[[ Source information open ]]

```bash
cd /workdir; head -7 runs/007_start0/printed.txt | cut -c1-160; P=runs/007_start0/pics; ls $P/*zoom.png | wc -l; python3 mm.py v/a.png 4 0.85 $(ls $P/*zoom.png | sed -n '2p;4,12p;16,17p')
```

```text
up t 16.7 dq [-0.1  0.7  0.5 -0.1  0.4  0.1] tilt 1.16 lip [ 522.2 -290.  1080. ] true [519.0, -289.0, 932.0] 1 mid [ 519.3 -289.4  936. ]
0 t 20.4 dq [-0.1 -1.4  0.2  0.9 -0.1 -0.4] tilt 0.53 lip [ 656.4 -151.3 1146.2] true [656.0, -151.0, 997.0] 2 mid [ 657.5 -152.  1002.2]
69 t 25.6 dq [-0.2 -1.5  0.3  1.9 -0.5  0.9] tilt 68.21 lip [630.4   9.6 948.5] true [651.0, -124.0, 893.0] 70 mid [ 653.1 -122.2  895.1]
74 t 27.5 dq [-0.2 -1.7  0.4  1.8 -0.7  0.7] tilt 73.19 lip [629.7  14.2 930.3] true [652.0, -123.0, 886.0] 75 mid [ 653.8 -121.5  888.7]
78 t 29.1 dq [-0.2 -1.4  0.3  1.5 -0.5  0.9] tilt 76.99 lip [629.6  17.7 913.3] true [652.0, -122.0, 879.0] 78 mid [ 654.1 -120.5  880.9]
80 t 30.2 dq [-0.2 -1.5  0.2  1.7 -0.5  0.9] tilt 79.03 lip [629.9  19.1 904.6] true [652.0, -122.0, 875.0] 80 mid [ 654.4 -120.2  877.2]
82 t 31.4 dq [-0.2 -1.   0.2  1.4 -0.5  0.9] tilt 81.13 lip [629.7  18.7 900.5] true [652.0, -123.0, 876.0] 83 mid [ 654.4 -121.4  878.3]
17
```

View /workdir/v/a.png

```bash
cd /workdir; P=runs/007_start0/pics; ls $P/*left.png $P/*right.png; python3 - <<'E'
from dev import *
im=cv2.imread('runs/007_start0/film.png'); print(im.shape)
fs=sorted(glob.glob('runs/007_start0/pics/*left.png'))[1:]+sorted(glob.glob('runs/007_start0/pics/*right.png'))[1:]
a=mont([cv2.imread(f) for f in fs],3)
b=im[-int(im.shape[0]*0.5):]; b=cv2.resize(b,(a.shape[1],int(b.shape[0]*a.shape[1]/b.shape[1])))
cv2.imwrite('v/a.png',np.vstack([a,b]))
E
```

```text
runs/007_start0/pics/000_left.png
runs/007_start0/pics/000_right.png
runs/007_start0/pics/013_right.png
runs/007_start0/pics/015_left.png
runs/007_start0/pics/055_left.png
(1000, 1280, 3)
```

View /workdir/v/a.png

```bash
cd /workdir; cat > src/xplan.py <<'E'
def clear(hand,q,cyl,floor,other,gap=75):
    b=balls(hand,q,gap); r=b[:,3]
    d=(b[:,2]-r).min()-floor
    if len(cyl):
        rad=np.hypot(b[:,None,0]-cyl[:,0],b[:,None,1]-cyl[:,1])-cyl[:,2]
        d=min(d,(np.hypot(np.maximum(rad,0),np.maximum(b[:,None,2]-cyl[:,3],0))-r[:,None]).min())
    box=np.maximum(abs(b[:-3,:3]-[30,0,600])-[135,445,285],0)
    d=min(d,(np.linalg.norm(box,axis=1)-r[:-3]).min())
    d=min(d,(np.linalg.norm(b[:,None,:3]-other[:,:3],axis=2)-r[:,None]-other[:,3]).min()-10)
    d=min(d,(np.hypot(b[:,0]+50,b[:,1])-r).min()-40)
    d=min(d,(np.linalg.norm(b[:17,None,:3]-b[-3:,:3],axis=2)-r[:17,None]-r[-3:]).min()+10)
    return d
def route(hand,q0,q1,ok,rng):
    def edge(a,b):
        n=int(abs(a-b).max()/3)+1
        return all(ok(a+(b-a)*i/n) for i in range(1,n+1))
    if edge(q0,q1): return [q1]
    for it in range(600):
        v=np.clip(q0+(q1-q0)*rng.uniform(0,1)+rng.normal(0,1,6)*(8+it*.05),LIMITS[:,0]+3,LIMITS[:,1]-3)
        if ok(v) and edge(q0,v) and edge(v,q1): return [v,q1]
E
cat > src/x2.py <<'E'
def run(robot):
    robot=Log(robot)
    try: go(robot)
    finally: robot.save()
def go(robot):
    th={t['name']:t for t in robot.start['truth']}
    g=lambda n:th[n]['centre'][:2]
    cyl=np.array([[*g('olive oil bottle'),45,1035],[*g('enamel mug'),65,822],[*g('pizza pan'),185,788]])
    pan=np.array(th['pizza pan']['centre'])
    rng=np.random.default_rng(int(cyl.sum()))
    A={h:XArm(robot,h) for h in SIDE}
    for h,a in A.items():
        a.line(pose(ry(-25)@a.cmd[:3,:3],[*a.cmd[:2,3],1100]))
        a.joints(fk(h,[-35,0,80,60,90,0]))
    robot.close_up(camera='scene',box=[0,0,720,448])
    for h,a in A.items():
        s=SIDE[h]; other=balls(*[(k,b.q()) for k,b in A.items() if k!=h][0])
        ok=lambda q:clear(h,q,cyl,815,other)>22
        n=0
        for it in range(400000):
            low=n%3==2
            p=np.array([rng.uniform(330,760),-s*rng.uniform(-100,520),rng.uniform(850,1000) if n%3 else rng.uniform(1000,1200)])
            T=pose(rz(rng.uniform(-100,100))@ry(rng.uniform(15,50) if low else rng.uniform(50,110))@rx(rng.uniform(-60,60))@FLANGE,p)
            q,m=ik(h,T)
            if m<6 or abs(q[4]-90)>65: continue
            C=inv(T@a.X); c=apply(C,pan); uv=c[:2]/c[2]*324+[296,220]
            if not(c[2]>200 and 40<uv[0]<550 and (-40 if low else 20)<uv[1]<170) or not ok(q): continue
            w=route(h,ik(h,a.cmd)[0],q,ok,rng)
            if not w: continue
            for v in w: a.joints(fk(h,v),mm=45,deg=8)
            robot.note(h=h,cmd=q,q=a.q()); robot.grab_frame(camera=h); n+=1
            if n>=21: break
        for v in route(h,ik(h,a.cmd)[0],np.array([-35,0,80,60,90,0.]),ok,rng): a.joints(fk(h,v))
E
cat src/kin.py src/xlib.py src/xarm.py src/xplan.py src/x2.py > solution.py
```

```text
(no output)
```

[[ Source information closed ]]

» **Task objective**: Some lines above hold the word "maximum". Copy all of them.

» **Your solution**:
        d=min(d,(np.hypot(np.maximum(rad,0),np.maximum(b[:,None,2]-cyl[:,3],0))-r[:,None]).min())
    box=np.maximum(abs(b[:-3,:3]-[30,0,600])-[135,445,285],0)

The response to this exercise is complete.